Councillors Riley Brockington, Carol Anne Meehan and Catherine McKenney say they've been kept in the dark about what's causing ongoing problems with the transit system, and what's being done to fix them. (Kimberley Molina/CBC)

A call by three Ottawa city councillors for an emergency meeting to deal with ongoing problems plaguing the city's transit system has been denied.

Councillors Carol Anne Meehan, Catherine McKenney and Riley Brockington demanded a special meeting of the city's transit commission ahead of its regularly scheduled meeting on Nov. 6, claiming they've been inundated with complaints and want answers now.

"We've been kept in the dark about the problems. We don't know what's being worked on. We don't really know the extent of the problems and we have no way to answer our constituents' complaints," Meehan said.

"We want to know what's going on so we can adequately address that." 

Councillors Riley Brockington, Catherine McKenney, and Carol Anne Meehan say they're hearing from frustrated residents who are struggling with packed trains, late buses and LRT delays. 1:15

Bumpy start

Since its full launch on Oct. 6, the city's new Confederation Line has been beset by technical problems that have caused routine breakdowns and cancellations, while corresponding changes to numerous OC Transpo routes have left some frustrated customers with inadequate service.
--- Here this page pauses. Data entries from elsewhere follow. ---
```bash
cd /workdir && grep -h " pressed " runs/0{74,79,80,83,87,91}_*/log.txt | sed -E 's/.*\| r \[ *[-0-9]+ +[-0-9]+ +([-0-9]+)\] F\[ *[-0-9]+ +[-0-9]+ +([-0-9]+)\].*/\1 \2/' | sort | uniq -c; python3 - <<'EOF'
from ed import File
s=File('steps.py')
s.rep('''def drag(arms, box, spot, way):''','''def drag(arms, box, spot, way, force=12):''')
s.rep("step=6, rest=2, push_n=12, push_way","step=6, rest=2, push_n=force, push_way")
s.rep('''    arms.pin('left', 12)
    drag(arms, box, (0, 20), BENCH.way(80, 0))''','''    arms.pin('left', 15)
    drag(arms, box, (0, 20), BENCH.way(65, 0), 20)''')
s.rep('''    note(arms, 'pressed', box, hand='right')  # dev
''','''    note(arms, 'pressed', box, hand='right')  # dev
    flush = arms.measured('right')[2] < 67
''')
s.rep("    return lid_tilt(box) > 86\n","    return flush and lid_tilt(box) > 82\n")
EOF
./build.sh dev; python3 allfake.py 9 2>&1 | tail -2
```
Last week, some passengers complained about dangerously slippery stairs at some LRT stations.

Meehan said the situation has gotten so bad some commuters are turning back to their own cars rather than risk an unreliable trip on public transit.

"We were promised that we were going to have a world-class system when the trains were launched, [but] just the opposite has happened," she said.

Crowded LRT platforms have become the new normal as trains have been delayed for a variety of reasons over the past few weeks. (@warby/Twitter)

'Working on solutions'

Meehan wrote a note to senior OC Transpo officials Sunday evening calling for the emergency meeting, but received a response early Monday afternoon from transit commission chair Allan Hubley denying the request.

Cancelled bus trips. Unexpected train delays. Those are examples of some of the recurring complaints that have driven some Ottawa city councillors to call for an emergency transit meeting. 8:57

In his response, Hubley wrote staff are "working on solutions" and will report back at the regular meeting next month.

"[The problems are] happening multiple times a day. People cannot rely on the LRT. You know, being able to get on the LRT, they can't rely on getting somewhere at the right time. They're nervous about the crowding, what's happening on the platforms," said McKenney, who sits on the transit commission.

"If I'm not receiving information, you know that residents are receiving even less."

Commuters wait for backup buses after yet another LRT delay. (Giacomo Panico/CBC)

Brockington, who's also a member of the commission, agreed people need answers about what's causing the problems, why, and what's being done to fix them. That includes chronically unreliable buses, he said.

"In order for the LRT system to be successful, the bus network has to be successful. If people can't get from their local communities to the LRT lines, LRT will not be successful."

Questions persist

McKenney also wants answers about what happened during the testing period over the summer before the Rideau Transit Group handed over the keys to the Confederation Line over to the city.

"I want to know, and I believe every resident, every transit rider has a right to know what happened in those 12 days. Were there delays? What were the delays about? Were these trains ready to run? We deserve those answers. We have to have them," McKenney said.

"I am really afraid right now that transit riders are losing faith in our system and they're going to abandon it. And that makes me very nervous."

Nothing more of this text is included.